When I asked this teacher who had told her and her colleagues that their voices “didn’t matter,” she replied:
It is the overwhelming umbrella. Nothing verbal, all implied. Teachers are terrified of speaking up because the ones that do have said their evals are getting docked.
This same teacher told me that colleagues in her district feel as though they have “no power,” and have been told that they cannot talk to anyone higher on the administrative “ladder” than their building principals–effectively eliminating any governance role for teachers in school system deliberations on curriculum and policy.
But perhaps the most tragic and heart-wrenching story I’ve heard about the impact of teacher silencing comes from a correspondent that I’ll refer to as “Rachel” (not her real name). Rachel teaches in a small, rural school district in Michigan, and has been working as a teacher for 17 years now. By her own account, Rachel is…
…seriously the absolute most compliant person ever and have never been in trouble in my life. Perfect evals. On every leadership team. Very close to administration…

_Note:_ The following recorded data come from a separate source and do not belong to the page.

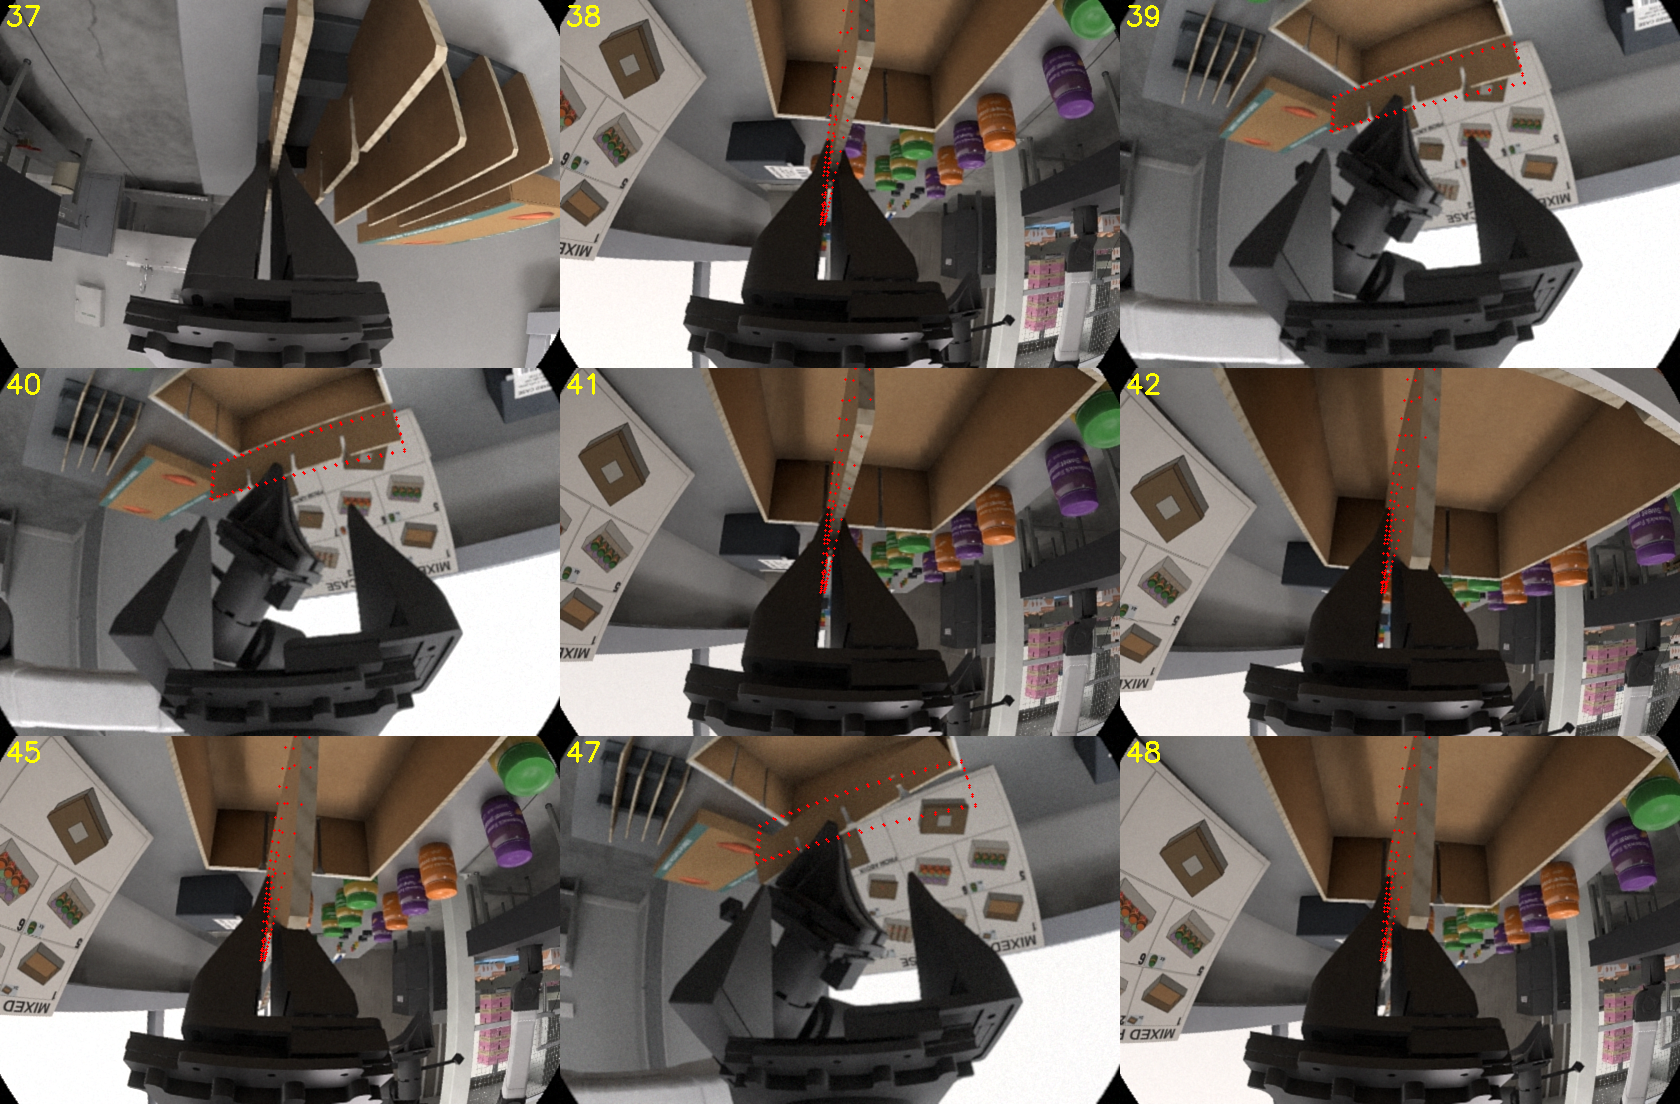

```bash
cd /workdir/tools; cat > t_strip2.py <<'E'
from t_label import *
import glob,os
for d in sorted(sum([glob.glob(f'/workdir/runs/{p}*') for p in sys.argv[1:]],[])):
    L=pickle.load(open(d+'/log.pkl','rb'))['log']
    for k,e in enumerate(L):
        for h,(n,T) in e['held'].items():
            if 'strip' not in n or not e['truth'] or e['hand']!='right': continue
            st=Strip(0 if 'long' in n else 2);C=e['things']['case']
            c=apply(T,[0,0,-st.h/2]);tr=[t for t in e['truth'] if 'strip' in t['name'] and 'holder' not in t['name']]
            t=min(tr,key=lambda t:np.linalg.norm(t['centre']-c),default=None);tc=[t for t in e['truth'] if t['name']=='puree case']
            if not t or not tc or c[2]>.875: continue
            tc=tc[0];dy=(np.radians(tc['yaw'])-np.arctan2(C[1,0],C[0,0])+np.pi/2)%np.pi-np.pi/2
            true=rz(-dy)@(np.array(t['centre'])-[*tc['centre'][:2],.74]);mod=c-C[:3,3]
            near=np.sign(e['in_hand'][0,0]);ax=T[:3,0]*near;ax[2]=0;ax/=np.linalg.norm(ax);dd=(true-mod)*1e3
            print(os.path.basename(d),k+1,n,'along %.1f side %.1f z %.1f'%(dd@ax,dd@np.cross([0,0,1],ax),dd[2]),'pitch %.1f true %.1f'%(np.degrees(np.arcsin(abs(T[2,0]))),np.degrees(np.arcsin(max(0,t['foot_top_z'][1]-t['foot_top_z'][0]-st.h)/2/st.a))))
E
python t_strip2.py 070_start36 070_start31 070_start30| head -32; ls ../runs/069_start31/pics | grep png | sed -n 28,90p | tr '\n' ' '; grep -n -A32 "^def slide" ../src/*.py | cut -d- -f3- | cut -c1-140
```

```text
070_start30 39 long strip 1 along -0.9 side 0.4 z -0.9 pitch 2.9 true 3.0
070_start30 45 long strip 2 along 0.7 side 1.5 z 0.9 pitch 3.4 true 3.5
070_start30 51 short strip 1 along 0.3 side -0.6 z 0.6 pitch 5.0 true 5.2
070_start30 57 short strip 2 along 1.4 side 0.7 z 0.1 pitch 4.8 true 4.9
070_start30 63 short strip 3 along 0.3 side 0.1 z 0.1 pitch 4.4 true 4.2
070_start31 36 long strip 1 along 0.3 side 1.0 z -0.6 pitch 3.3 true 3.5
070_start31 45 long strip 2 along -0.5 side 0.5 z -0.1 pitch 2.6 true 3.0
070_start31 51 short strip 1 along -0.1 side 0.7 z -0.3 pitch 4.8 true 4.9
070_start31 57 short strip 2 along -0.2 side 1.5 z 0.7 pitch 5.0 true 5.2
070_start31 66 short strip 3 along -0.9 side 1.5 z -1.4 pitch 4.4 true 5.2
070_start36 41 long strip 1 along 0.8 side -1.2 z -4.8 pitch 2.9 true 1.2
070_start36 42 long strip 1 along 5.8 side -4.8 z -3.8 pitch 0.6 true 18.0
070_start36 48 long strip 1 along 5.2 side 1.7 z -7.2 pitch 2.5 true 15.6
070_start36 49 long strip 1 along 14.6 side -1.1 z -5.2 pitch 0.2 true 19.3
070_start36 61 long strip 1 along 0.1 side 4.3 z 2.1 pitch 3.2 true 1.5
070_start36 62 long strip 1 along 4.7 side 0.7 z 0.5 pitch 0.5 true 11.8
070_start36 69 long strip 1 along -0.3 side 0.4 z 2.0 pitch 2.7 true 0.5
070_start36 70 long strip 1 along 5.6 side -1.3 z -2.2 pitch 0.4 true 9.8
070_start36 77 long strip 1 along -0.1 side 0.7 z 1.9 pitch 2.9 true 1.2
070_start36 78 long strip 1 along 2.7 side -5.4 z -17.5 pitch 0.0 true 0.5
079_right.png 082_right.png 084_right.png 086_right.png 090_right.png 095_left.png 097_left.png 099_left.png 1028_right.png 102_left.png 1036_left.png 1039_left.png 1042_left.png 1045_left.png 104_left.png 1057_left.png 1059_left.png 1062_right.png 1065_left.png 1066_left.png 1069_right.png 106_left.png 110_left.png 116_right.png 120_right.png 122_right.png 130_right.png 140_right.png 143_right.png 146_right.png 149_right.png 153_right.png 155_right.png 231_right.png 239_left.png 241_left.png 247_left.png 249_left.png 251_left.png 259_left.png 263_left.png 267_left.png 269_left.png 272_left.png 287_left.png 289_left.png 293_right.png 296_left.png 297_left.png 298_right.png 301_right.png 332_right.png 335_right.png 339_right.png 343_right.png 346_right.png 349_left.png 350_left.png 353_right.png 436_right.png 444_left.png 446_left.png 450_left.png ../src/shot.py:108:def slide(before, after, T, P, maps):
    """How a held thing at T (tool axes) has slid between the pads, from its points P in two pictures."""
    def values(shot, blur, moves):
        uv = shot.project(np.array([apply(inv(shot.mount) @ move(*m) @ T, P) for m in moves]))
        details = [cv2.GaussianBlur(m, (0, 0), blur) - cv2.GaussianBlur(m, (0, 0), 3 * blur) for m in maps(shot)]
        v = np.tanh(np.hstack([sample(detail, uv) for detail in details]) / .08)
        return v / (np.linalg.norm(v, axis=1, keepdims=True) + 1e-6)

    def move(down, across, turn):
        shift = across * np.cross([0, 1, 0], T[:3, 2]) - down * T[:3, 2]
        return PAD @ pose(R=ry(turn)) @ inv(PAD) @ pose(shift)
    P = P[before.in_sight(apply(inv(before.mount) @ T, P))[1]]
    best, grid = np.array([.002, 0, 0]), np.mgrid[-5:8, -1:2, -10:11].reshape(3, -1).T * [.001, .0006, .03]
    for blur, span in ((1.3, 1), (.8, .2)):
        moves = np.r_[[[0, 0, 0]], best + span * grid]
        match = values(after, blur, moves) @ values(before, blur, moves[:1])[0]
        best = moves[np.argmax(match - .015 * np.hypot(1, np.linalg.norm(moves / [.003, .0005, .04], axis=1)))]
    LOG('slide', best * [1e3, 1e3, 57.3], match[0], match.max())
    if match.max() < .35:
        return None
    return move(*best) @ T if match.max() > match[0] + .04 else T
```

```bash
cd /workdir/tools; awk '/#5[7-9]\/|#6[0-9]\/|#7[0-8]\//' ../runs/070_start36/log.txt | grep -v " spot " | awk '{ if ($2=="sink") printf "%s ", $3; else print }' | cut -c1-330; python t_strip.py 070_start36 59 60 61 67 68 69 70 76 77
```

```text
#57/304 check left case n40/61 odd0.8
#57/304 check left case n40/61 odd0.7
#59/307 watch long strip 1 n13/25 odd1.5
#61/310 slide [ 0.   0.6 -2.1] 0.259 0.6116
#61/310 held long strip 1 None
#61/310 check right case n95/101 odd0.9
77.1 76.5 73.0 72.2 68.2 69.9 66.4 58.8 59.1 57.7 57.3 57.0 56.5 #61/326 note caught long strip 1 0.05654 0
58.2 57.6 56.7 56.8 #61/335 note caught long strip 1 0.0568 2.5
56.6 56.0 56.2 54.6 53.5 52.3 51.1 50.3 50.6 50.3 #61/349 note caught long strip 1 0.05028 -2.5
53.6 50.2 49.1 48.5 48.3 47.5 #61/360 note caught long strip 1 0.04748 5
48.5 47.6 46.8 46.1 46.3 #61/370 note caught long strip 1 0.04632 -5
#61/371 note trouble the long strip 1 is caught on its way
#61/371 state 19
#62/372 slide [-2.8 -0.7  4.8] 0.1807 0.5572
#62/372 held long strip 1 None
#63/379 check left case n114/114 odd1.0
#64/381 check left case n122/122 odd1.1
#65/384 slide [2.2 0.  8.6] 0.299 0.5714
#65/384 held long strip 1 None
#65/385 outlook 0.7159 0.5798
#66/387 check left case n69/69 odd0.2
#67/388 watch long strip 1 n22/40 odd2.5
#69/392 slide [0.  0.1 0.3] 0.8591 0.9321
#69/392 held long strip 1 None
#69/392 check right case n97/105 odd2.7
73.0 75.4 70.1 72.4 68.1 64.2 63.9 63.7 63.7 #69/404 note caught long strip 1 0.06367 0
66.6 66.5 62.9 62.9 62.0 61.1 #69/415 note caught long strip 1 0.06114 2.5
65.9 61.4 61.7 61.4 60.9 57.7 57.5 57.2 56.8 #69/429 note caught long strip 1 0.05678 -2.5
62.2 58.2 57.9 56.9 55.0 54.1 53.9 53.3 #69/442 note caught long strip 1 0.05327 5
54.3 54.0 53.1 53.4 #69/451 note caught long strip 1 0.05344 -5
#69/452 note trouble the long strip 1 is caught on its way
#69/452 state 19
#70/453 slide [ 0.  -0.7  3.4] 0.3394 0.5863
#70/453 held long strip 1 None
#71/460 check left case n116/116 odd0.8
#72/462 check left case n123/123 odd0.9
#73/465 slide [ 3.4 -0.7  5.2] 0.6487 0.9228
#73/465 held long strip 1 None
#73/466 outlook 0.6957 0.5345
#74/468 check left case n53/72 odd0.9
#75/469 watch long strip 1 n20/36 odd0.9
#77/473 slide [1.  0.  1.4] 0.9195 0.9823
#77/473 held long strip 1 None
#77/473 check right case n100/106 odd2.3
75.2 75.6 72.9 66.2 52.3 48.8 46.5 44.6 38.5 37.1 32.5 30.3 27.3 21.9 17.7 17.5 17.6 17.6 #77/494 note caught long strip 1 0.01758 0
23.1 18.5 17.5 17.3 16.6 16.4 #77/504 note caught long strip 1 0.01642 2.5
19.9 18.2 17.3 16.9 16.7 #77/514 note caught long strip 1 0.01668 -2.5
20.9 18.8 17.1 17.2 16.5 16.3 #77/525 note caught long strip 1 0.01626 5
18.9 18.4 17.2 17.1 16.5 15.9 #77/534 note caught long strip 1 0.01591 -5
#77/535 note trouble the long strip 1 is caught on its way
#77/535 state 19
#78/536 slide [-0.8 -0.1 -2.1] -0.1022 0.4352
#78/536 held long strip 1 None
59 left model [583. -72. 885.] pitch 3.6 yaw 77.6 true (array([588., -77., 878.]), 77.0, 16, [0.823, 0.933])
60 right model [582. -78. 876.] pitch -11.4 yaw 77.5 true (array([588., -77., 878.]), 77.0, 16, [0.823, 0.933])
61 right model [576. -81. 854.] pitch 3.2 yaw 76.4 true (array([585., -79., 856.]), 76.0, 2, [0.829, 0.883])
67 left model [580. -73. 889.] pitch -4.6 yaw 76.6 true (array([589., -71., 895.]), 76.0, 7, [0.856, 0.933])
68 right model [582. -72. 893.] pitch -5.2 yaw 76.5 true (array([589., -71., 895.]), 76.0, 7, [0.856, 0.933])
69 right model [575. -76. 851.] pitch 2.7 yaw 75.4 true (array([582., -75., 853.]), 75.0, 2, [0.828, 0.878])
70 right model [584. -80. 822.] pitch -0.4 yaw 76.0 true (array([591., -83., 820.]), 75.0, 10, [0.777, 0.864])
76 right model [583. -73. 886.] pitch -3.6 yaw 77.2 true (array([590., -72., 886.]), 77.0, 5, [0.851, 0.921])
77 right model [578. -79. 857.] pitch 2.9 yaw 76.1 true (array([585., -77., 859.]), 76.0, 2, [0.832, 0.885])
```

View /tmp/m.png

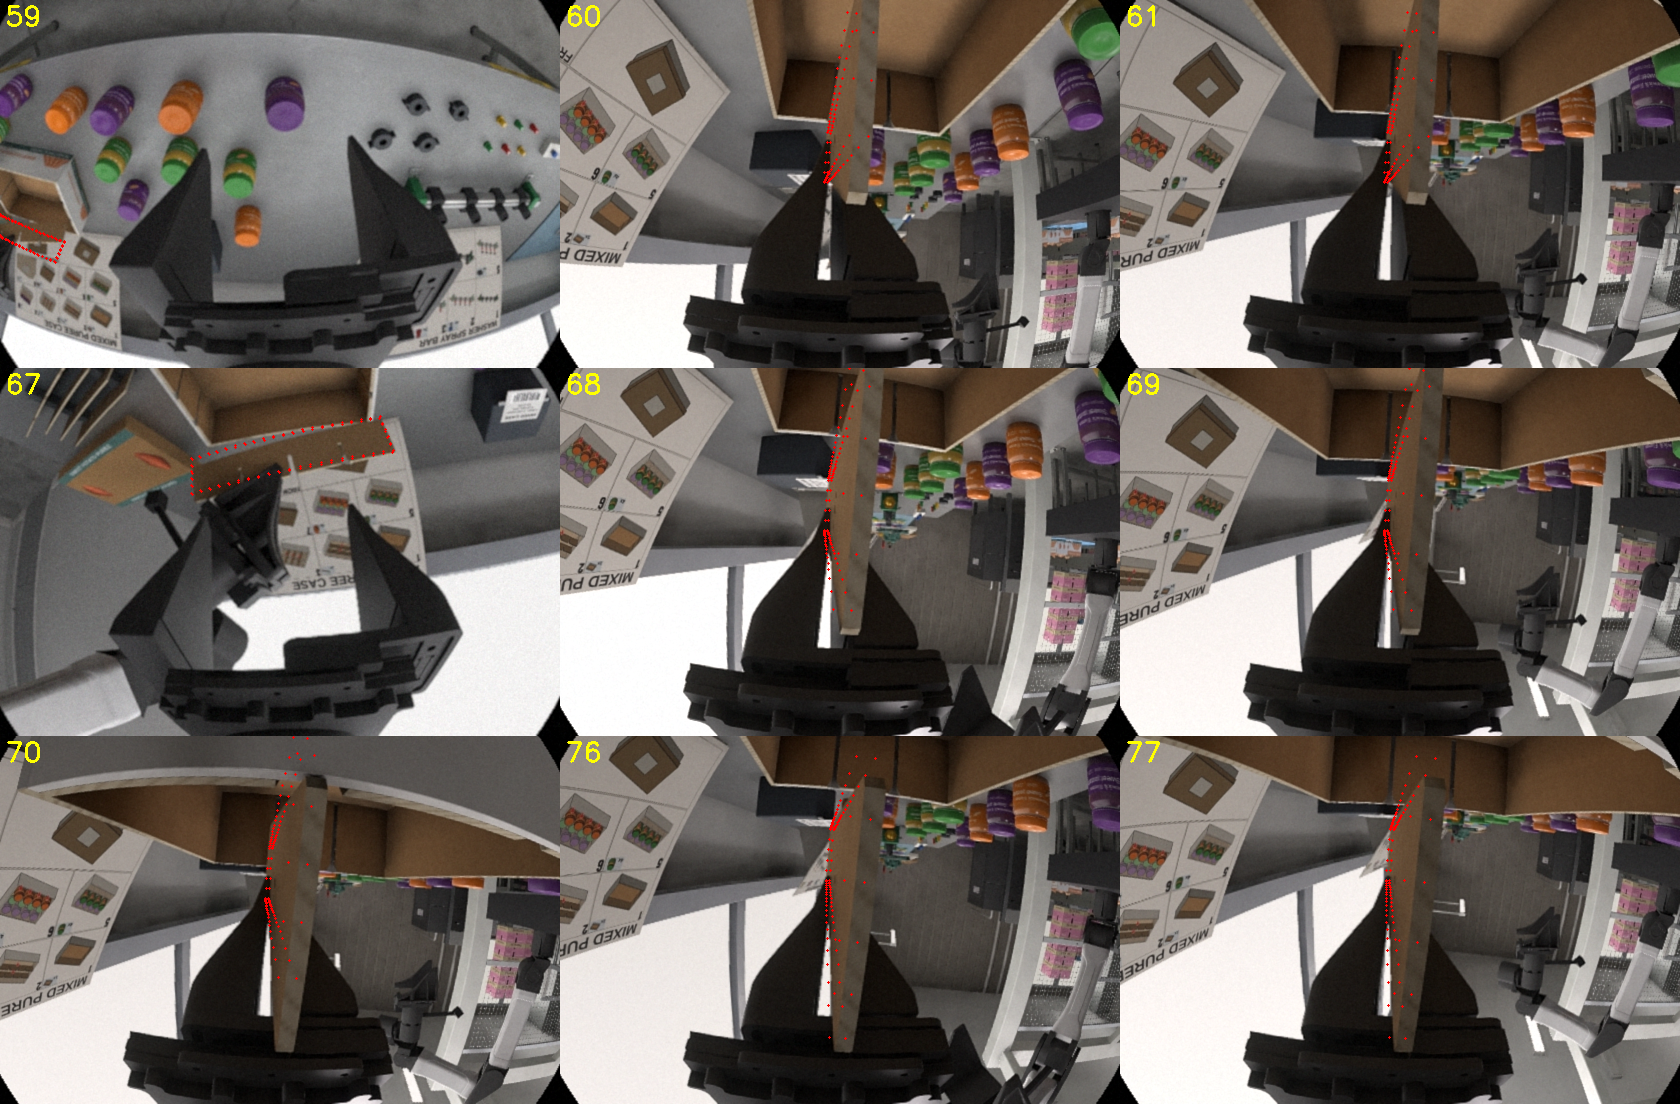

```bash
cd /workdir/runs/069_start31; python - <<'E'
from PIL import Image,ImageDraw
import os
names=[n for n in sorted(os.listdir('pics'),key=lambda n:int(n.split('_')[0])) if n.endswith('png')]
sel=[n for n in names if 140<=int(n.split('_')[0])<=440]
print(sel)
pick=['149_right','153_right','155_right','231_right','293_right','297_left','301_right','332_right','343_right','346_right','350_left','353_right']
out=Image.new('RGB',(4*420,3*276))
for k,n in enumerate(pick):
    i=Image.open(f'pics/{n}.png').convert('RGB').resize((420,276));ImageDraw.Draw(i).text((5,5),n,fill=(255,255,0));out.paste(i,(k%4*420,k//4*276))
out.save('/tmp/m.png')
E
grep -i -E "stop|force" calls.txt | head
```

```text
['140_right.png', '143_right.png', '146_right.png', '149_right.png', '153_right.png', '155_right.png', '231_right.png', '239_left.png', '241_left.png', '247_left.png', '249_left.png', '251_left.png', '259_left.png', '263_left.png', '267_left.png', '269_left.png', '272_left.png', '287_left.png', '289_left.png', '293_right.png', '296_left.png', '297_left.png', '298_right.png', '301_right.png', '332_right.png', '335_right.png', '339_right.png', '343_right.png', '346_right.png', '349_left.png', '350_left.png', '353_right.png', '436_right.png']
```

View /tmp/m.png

Rachel is one of those teachers who has devoted herself, personally and professionally, to her career. The kind of teacher who arrives at school early, leaves late, takes her work home with her at night, creates new projects over the weekend–and purchases the materials out of her own pocket, arranges field trips and brings in guest artists and speakers for her students, organizes birthday parties, and wedding showers, and baby showers for her colleagues, hosts student teachers from the local university, serves as a teacher leader in her school district, attends her students’ concerts, and soccer games, and piano recitals, and dance recitals, and graduation ceremonies, pursues professional development opportunities on the weekends, takes graduate classes and workshops over the summer, has little to no idea how much she makes in her yearly salary, and puts her students’ needs above her own.
In short, a teacher.
In addition to her job as a classroom teacher, Rachel had also volunteered to serve as her district’s compliance officer for the state’s review of their status as a PLA (Persistently Low Achieving) school district.
And here’s where things took a very dangerous turn.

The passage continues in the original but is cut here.